Minghu Tang1,2,3,*, Wei Yu4, Xiaoming Li4, Xue Chen5, Wenjun Wang3, Zhen Liu6

1 key Laboratory of Artificial Intelligence Application Technology State Ethnic Affairs Commission, Qinghai Minzu University, Xining, 810007, China
2 School of Computer Science, Qinghai Minzu University, Xining, 810007, China
3 College of Intelligence and Computing, Tianjin University, Tianjin, 300350, China
4 School of International Business, Zhejiang Yuexiu University, Shaoxing, 312069, China
5 Law School, Tianjin University, Tianjin, 300072, China
6 Graduate School of Engineering, Nagasaki Institute of Applied Science, Nagasaki, 851-0193, Japan

* Corresponding Author: Minghu Tang. Email: email

Computer Systems Science and Engineering 2022, 43(3), 1069-1084. https://doi.org/10.32604/csse.2022.028841

Abstract

Link prediction has attracted wide attention among interdisciplinary researchers as an important issue in complex network. It aims to predict the missing links in current networks and new links that will appear in future networks. Despite the presence of missing links in the target network of link prediction studies, the network it processes remains macroscopically as a large connected graph. However, the complexity of the real world makes the complex networks abstracted from real systems often contain many isolated nodes. This phenomenon leads to existing link prediction methods not to efficiently implement the prediction of missing edges on isolated nodes. Therefore, the cold-start link prediction is favored as one of the most valuable subproblems of traditional link prediction. However, due to the loss of many links in the observation network, the topological information available for completing the link prediction task is extremely scarce. This presents a severe challenge for the study of cold-start link prediction. Therefore, how to mine and fuse more available non-topological information from observed network becomes the key point to solve the problem of cold-start link prediction.

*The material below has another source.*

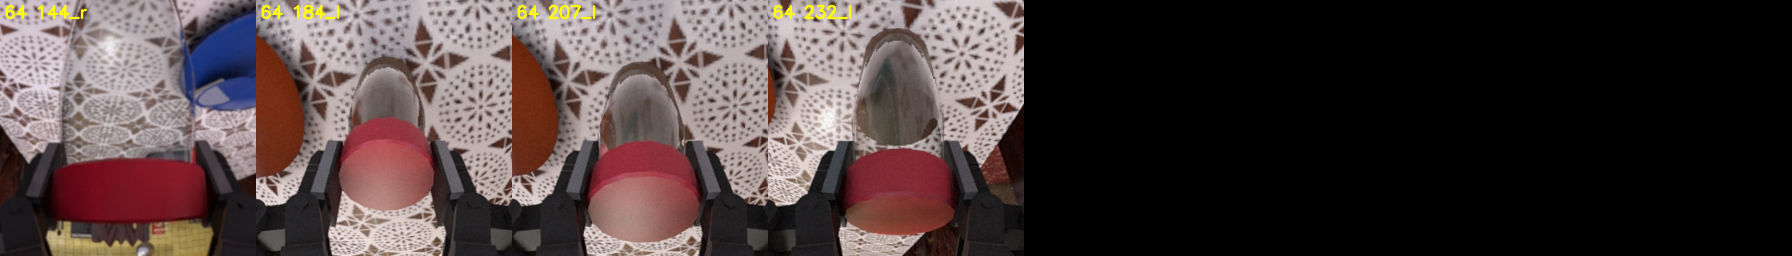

In this paper, we propose a framework for solving the cold-start link prediction problem, a joint-weighted symmetric nonnegative matrix factorization model fusing graph regularization information, based on low-rank approximation algorithms in the field of machine learning. First, the nonlinear features in high-dimensional space of node attributes are captured by the designed graph regularization term. Second, using a weighted matrix, we associate the attribute similarity and first order structure information of nodes and constrain each other. Finally, a unified framework for implementing cold-start link prediction is constructed by using a symmetric nonnegative matrix factorization model to integrate the multiple information extracted together. Extensive experimental validation on five real networks with attributes shows that the proposed model has very good predictive performance when predicting missing edges of isolated nodes.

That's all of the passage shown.